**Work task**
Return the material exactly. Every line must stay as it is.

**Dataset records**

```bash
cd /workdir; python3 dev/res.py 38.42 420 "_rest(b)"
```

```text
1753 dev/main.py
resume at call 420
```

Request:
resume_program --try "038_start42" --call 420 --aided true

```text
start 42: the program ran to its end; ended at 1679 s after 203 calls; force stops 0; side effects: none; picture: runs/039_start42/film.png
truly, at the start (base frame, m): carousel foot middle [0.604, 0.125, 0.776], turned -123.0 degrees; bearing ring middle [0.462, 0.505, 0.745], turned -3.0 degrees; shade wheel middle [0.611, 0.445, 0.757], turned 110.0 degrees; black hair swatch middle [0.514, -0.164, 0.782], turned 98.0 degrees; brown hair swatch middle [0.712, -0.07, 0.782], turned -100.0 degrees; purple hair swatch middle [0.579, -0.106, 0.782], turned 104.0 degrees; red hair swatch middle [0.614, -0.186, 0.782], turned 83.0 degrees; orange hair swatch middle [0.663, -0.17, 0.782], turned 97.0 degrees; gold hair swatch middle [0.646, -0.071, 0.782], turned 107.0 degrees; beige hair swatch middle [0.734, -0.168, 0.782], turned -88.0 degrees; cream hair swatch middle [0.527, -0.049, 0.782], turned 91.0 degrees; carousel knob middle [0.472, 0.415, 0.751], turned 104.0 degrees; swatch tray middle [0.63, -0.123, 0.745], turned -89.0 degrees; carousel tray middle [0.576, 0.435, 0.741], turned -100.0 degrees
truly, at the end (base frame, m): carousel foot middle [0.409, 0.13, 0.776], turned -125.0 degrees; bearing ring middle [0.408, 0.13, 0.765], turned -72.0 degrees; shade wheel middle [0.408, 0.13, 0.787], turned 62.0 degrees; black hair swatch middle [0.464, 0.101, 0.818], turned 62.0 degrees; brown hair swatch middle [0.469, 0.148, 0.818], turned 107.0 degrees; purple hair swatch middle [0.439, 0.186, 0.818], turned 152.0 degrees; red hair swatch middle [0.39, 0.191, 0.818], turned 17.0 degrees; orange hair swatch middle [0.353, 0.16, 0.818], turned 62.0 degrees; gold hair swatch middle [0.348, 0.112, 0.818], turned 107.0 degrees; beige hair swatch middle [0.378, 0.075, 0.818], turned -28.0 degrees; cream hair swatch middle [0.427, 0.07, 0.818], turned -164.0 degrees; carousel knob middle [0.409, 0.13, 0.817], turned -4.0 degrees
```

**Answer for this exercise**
```bash
cd /workdir; python3 dev/res.py 38.42 420 "_rest(b)"
```

```text
1753 dev/main.py
resume at call 420
```

Request:
resume_program --try "038_start42" --call 420 --aided true

```text
start 42: the program ran to its end; ended at 1679 s after 203 calls; force stops 0; side effects: none; picture: runs/039_start42/film.png
truly, at the start (base frame, m): carousel foot middle [0.604, 0.125, 0.776], turned -123.0 degrees; bearing ring middle [0.462, 0.505, 0.745], turned -3.0 degrees; shade wheel middle [0.611, 0.445, 0.757], turned 110.0 degrees; black hair swatch middle [0.514, -0.164, 0.782], turned 98.0 degrees; brown hair swatch middle [0.712, -0.07, 0.782], turned -100.0 degrees; purple hair swatch middle [0.579, -0.106, 0.782], turned 104.0 degrees; red hair swatch middle [0.614, -0.186, 0.782], turned 83.0 degrees; orange hair swatch middle [0.663, -0.17, 0.782], turned 97.0 degrees; gold hair swatch middle [0.646, -0.071, 0.782], turned 107.0 degrees; beige hair swatch middle [0.734, -0.168, 0.782], turned -88.0 degrees; cream hair swatch middle [0.527, -0.049, 0.782], turned 91.0 degrees; carousel knob middle [0.472, 0.415, 0.751], turned 104.0 degrees; swatch tray middle [0.63, -0.123, 0.745], turned -89.0 degrees; carousel tray middle [0.576, 0.435, 0.741], turned -100.0 degrees
truly, at the end (base frame, m): carousel foot middle [0.409, 0.13, 0.776], turned -125.0 degrees; bearing ring middle [0.408, 0.13, 0.765], turned -72.0 degrees; shade wheel middle [0.408, 0.13, 0.787], turned 62.0 degrees; black hair swatch middle [0.464, 0.101, 0.818], turned 62.0 degrees; brown hair swatch middle [0.469, 0.148, 0.818], turned 107.0 degrees; purple hair swatch middle [0.439, 0.186, 0.818], turned 152.0 degrees; red hair swatch middle [0.39, 0.191, 0.818], turned 17.0 degrees; orange hair swatch middle [0.353, 0.16, 0.818], turned 62.0 degrees; gold hair swatch middle [0.348, 0.112, 0.818], turned 107.0 degrees; beige hair swatch middle [0.378, 0.075, 0.818], turned -28.0 degrees; cream hair swatch middle [0.427, 0.07, 0.818], turned -164.0 degrees; carousel knob middle [0.409, 0.13, 0.817], turned -4.0 degrees
```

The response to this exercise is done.